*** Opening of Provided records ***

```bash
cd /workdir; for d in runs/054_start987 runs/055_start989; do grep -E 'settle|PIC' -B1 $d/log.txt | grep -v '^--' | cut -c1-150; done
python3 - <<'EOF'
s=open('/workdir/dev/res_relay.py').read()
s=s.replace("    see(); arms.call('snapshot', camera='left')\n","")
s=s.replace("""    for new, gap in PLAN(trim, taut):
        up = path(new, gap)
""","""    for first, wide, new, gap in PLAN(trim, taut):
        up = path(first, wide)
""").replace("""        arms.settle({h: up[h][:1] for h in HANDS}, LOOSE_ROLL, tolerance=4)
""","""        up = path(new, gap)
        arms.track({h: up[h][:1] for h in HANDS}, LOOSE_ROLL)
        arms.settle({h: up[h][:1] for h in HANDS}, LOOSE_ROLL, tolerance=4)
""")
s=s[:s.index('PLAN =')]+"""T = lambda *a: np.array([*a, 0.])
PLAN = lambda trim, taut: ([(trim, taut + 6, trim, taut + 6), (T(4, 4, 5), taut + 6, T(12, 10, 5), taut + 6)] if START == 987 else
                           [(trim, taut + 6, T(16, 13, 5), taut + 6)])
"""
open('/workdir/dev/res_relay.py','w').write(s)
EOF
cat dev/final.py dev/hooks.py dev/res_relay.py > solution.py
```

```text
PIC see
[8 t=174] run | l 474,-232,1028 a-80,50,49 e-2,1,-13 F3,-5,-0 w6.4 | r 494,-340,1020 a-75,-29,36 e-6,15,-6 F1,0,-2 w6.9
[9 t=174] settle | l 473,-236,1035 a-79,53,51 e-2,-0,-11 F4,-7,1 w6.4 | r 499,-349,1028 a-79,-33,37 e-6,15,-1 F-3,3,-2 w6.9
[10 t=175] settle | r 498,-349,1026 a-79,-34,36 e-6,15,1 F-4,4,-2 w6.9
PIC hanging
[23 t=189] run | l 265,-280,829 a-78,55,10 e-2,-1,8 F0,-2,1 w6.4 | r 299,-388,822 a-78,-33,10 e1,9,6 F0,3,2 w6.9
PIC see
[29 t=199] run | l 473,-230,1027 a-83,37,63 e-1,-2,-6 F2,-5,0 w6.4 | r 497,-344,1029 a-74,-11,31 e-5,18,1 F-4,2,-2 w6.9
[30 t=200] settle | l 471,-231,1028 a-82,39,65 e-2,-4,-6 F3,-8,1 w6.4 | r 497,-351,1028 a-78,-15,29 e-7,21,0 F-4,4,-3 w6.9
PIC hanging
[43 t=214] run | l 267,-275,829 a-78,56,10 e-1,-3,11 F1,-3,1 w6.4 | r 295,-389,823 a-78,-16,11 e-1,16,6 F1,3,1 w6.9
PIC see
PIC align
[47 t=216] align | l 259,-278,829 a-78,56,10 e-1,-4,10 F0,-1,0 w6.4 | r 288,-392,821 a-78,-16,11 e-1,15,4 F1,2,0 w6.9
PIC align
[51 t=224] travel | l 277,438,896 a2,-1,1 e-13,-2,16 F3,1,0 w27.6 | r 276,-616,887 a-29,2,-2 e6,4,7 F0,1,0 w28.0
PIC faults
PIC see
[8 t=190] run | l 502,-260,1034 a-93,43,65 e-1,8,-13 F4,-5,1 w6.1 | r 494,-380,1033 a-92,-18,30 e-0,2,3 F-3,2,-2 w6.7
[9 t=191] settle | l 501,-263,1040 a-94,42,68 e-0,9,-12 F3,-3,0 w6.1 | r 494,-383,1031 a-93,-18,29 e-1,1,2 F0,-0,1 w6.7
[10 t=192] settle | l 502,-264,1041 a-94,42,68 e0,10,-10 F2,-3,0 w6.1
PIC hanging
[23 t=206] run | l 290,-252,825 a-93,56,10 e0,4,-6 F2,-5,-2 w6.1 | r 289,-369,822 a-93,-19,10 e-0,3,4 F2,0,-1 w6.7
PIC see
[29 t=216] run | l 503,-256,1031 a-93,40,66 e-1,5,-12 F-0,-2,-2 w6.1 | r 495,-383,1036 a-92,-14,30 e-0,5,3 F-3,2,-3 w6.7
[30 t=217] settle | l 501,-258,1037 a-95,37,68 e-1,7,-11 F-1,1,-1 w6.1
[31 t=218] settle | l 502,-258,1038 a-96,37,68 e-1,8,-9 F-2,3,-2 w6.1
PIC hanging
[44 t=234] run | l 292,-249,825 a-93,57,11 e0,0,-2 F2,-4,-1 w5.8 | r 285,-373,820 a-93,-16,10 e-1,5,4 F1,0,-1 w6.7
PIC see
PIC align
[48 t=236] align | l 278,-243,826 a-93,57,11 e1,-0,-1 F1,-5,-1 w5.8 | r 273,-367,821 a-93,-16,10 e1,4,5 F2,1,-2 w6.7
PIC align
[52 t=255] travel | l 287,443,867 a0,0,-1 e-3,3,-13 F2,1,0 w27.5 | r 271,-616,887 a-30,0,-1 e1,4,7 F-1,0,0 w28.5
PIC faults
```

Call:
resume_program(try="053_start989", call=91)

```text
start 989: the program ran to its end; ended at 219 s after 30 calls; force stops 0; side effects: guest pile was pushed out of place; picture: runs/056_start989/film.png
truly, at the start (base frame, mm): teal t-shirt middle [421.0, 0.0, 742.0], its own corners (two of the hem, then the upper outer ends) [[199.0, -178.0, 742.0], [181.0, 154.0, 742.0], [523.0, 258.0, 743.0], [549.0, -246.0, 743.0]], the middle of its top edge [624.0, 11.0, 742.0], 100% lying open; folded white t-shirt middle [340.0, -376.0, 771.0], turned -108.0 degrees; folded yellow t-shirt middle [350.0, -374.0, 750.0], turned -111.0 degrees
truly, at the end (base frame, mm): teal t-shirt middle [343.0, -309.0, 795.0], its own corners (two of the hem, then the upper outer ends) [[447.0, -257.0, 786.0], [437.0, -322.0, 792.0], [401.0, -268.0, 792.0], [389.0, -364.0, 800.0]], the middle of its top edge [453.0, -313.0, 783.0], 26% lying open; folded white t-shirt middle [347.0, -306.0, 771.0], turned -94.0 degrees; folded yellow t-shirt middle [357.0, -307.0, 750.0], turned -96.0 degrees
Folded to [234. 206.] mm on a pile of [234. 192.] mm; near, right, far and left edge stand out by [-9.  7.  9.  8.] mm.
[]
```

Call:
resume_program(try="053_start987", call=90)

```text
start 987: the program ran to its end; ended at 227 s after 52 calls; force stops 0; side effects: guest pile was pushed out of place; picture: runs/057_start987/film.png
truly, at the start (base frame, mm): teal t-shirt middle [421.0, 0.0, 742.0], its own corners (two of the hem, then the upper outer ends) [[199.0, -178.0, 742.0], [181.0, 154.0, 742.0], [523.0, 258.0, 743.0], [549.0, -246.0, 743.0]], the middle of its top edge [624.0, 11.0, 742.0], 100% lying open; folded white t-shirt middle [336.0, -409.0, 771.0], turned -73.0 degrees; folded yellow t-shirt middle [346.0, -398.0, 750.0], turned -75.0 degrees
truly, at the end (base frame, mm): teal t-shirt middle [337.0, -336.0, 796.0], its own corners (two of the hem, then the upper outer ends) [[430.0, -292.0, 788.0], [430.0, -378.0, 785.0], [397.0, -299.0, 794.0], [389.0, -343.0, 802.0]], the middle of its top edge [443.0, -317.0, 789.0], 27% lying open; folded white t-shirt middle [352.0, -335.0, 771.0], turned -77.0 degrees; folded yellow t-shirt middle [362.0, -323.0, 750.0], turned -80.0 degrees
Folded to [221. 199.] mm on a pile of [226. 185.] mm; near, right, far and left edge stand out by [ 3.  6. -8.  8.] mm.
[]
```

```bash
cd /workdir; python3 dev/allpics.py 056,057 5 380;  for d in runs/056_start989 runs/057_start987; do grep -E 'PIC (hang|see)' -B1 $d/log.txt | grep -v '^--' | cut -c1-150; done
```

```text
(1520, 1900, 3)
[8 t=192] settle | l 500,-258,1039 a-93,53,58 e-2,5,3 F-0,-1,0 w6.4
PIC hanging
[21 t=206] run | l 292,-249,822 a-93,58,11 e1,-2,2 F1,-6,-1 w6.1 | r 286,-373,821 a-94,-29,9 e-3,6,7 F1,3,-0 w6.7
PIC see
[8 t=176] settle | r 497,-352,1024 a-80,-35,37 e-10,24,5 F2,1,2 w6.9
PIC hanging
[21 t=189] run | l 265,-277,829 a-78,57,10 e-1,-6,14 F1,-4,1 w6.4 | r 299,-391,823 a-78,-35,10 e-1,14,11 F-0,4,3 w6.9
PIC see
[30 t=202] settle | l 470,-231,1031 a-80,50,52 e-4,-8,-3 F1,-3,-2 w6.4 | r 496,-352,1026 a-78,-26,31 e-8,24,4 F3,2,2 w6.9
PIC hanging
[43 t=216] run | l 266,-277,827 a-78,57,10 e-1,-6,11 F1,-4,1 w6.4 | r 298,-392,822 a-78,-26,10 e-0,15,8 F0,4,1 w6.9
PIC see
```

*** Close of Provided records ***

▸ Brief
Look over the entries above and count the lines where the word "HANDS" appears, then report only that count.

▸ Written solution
3